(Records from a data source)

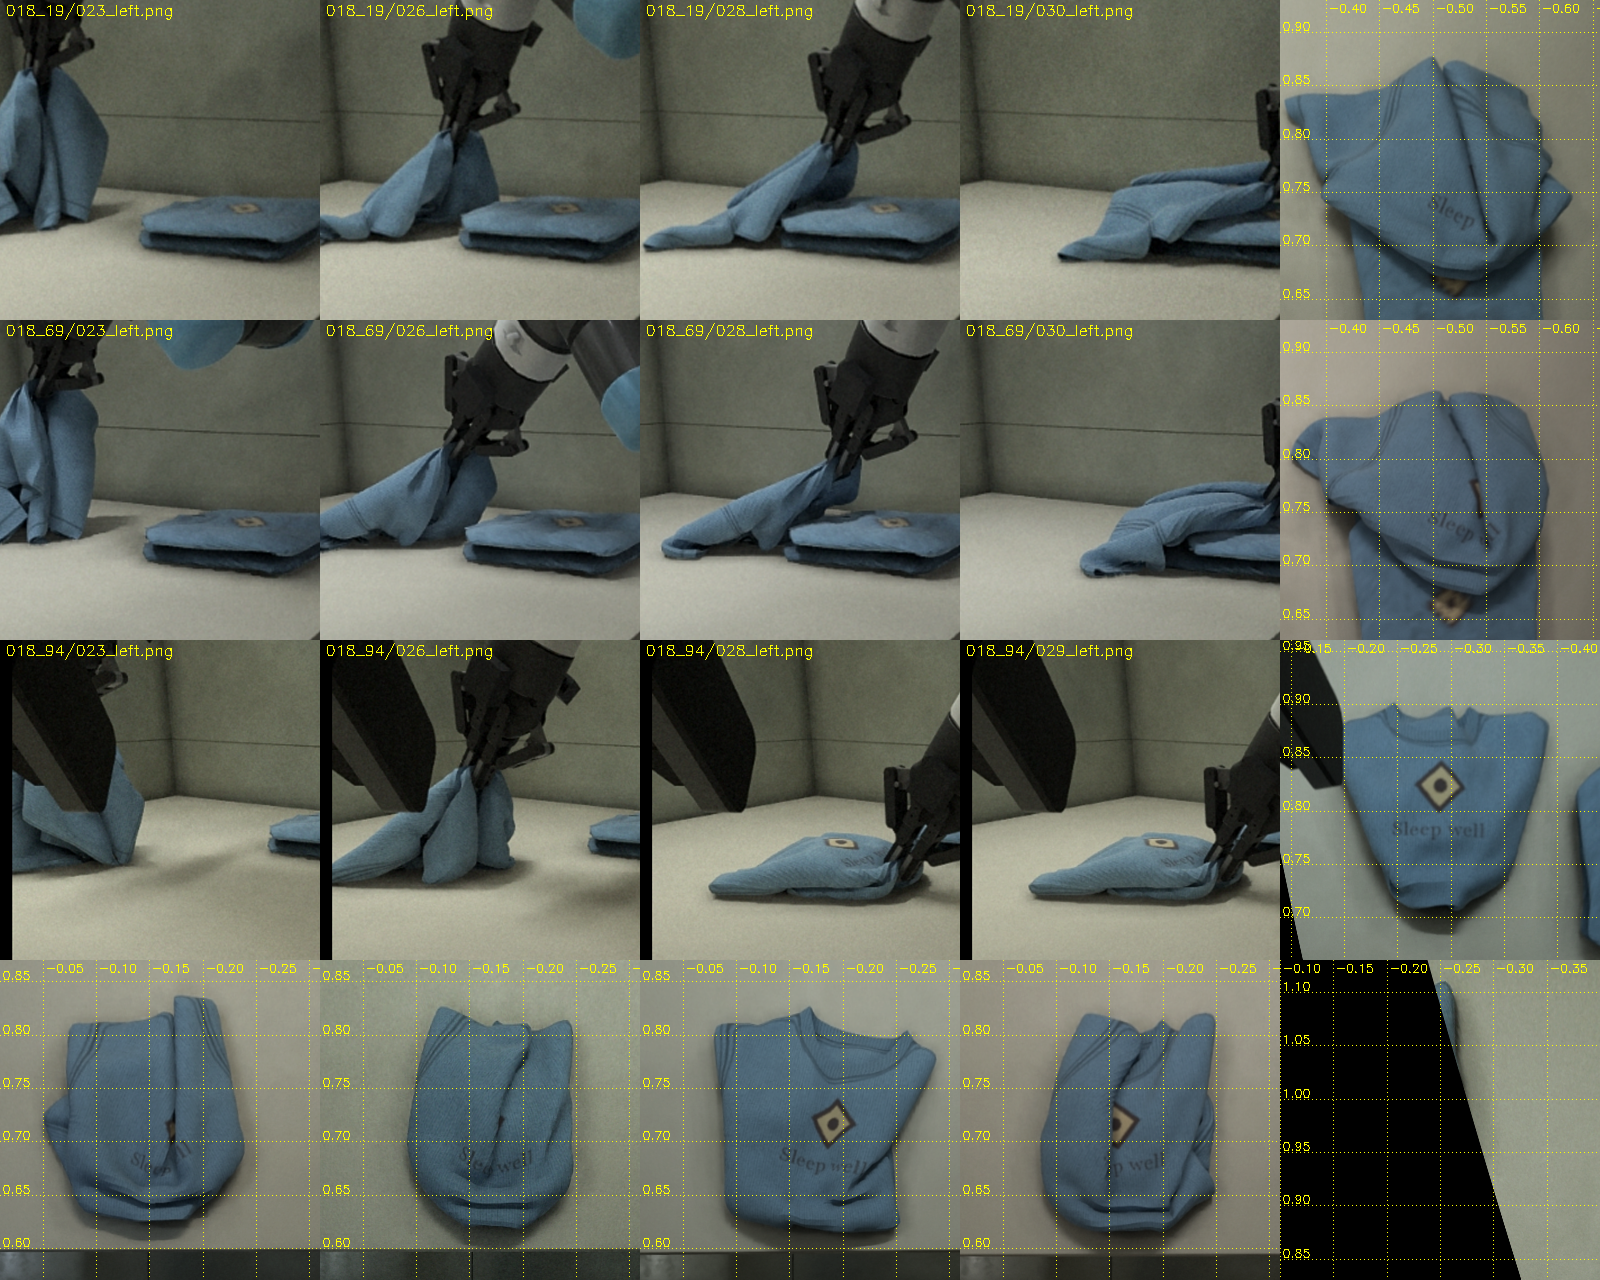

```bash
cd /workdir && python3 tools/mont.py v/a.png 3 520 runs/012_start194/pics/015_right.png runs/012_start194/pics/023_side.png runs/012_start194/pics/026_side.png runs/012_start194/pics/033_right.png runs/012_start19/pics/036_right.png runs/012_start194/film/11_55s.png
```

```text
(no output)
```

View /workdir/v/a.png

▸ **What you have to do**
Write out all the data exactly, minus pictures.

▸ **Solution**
```bash
cd /workdir && python3 tools/mont.py v/a.png 3 520 runs/012_start194/pics/015_right.png runs/012_start194/pics/023_side.png runs/012_start194/pics/026_side.png runs/012_start194/pics/033_right.png runs/012_start19/pics/036_right.png runs/012_start194/film/11_55s.png
```

```text
(no output)
```

View /workdir/v/a.png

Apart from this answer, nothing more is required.